Berinteraksi dengan dosa itu ibarat kita main lumpur. Aku mengutipnya dari Kajian tafsir bersama Ust Syatori.
Kamu pernah bermain lumpur sewaktu kecil?
Iya, tak hanya baju, badanpun ikut berlumur kotor sekujur tubuh. Makin lama mainnya, makin banyak kotornya. Nah setelah itu kita kan bebersih badan. Kalau kita bebersihnya ga maksimal, kalau di badan masih ada kotoran yang belum tersabun bersih, maka kalau ketemu lumpur lagi, keinget enaknya saat main sebelumnya, maka mudah bagi kita tergoda main lumpur lagi. Toh, belum bersih sepenuhnya, ga papa kalau kotr lagi, ntar juga mandi lagi. Begitu fikir kita.
Bayangkan bedanya, kalau habis main berlumpur kita bebersih sempurna.
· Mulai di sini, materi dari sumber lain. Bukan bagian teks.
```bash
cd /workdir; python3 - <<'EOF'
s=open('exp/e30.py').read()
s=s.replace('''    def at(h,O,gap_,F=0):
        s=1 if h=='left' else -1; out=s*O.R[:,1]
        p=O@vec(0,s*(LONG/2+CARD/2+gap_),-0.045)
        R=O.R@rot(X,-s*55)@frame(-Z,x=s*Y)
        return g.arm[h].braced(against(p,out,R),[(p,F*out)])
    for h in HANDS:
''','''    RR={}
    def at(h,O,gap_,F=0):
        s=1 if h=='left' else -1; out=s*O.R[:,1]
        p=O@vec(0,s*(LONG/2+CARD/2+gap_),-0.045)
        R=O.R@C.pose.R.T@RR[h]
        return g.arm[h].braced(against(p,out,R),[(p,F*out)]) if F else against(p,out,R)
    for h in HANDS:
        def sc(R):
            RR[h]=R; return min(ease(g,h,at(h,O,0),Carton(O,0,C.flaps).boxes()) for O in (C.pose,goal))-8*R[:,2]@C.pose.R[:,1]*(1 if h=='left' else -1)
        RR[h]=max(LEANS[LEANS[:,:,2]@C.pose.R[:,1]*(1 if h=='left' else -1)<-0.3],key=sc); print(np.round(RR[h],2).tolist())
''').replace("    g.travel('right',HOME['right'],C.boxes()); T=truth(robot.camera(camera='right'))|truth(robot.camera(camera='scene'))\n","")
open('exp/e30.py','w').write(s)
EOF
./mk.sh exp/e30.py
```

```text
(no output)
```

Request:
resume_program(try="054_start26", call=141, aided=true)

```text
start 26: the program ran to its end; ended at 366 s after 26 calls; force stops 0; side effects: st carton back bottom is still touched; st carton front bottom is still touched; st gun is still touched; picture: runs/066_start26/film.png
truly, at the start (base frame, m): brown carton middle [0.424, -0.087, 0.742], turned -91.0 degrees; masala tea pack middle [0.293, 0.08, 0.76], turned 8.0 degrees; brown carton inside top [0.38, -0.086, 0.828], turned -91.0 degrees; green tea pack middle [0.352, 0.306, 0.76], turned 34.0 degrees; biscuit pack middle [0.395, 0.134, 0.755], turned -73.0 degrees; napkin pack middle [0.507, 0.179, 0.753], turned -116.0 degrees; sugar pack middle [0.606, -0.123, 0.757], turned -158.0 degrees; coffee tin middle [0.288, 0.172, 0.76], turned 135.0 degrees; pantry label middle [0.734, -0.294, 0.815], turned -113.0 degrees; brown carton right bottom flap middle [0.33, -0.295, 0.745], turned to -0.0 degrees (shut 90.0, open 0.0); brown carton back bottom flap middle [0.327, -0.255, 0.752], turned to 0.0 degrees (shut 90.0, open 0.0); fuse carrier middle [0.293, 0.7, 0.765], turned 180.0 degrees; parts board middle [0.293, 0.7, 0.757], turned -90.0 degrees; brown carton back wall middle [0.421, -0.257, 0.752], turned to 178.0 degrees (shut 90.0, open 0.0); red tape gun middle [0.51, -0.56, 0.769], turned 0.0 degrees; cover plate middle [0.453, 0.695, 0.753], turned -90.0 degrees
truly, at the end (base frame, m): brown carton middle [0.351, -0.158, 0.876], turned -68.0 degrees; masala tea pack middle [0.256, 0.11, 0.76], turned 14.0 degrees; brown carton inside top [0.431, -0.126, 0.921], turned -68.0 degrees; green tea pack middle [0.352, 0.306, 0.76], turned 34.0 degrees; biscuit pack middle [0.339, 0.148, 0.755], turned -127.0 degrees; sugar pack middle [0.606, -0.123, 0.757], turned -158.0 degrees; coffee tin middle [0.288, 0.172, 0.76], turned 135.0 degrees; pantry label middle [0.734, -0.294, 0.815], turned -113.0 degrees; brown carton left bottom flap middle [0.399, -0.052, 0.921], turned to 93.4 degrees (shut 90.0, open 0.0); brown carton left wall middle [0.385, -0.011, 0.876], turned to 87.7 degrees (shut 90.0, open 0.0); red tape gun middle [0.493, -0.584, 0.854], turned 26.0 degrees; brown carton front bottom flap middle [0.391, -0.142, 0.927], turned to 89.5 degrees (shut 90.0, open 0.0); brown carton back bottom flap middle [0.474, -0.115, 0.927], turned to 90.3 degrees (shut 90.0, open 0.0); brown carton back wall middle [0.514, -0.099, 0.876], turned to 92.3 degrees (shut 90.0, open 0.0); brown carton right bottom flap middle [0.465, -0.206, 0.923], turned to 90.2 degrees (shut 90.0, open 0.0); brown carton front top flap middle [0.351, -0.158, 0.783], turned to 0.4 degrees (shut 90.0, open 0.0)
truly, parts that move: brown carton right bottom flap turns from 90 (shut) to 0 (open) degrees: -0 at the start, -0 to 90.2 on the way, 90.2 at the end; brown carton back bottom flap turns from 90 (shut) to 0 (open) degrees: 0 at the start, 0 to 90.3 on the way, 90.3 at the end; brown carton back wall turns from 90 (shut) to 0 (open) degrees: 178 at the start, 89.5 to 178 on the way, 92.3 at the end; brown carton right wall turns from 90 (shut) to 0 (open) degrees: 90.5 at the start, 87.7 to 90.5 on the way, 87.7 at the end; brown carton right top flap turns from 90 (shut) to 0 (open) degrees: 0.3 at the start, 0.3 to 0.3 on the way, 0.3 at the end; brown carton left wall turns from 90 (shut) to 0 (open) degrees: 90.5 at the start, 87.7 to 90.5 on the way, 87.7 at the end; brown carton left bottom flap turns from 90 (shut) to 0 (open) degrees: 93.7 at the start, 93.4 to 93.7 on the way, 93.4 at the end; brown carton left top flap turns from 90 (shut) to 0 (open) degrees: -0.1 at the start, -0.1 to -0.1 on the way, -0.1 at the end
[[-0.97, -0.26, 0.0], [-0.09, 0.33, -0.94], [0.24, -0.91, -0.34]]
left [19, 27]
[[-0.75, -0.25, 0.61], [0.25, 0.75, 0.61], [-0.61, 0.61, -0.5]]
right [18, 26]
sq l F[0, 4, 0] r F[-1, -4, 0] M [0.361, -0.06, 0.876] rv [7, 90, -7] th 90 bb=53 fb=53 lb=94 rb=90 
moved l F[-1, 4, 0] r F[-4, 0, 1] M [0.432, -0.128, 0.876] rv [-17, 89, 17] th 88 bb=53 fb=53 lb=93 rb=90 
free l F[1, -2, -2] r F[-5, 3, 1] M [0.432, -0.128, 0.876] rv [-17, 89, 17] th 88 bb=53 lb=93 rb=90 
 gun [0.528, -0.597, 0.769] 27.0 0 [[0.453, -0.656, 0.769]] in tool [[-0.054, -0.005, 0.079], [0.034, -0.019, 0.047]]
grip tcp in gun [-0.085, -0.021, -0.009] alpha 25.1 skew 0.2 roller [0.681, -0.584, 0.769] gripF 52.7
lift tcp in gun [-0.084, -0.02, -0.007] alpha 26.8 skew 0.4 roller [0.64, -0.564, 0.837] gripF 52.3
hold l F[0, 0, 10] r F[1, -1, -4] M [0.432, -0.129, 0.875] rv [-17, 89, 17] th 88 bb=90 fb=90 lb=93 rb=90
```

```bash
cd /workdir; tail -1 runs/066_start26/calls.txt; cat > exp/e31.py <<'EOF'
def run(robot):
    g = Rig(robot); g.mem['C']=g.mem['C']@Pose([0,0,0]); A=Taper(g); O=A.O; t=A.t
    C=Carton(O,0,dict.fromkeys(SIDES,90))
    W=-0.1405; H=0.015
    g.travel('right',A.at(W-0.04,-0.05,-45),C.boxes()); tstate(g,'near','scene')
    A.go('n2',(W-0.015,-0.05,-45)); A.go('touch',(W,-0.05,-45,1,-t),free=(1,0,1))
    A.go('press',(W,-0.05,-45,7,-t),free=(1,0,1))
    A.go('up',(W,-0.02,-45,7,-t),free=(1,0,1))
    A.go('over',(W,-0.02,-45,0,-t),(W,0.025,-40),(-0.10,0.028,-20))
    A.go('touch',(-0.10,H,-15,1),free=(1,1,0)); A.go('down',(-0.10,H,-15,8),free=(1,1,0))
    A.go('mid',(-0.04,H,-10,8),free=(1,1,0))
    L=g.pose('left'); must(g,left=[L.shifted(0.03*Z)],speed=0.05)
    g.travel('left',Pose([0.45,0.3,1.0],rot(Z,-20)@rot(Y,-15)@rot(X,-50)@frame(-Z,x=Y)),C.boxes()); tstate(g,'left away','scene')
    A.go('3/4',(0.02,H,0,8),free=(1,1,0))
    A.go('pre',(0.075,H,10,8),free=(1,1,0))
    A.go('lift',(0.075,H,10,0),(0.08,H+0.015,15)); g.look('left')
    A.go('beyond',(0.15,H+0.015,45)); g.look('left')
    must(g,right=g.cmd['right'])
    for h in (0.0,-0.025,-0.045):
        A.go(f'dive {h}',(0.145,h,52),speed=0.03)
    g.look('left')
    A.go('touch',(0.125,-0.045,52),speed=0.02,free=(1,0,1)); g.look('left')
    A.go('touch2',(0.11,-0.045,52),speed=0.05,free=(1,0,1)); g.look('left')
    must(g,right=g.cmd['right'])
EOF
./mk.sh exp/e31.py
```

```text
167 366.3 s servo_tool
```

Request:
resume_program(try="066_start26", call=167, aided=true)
Sekujur tubuh mewangi, ganti baju baru yang barusan di laundry, kemudian lihat lumpur, masih mau nekat main kotor lagi? Enggak kan, eman. Udah wangi, udah rapi, yakali mau main kotor llagi.
Maka begitulah tabiatnya.
Kalau kita tobatnya belum sempurna, belum wangi hatinya, belum bersih dirinya, belum terjaga lisannya, ya bawaannya kepengen lagi main dosa, kepengen lagi bermaksiat sia sia. Toh, nanti bisa menobatinya lagi. Begitu mungkin fikir kita. Padahal kita tidak pernah tahu, di jeda mana ajal menyapa kita.
Berbeda kalau kita istighfar sepenuh hati, menyesali untuk tidak mengulangi, mengiringi dengan amal baik sehari hari, maka sayang kalau mau main dosa lagi, eman. Ya kali, mau campur campur dosa ama pahala.
Serupa tulisan saya sebelumnya, mari ingat sholat kita. Selepas salam yang kaii pertama kita ucap adalah istighfar. Semoga Allah sempurnakan ibadah kita, menerima tobat kita, dan menjadikan hati ini membenci kemaksitan apapun bentuknya. Karena kita sudah sama saling tahu, ajal tak bersyarat tobat.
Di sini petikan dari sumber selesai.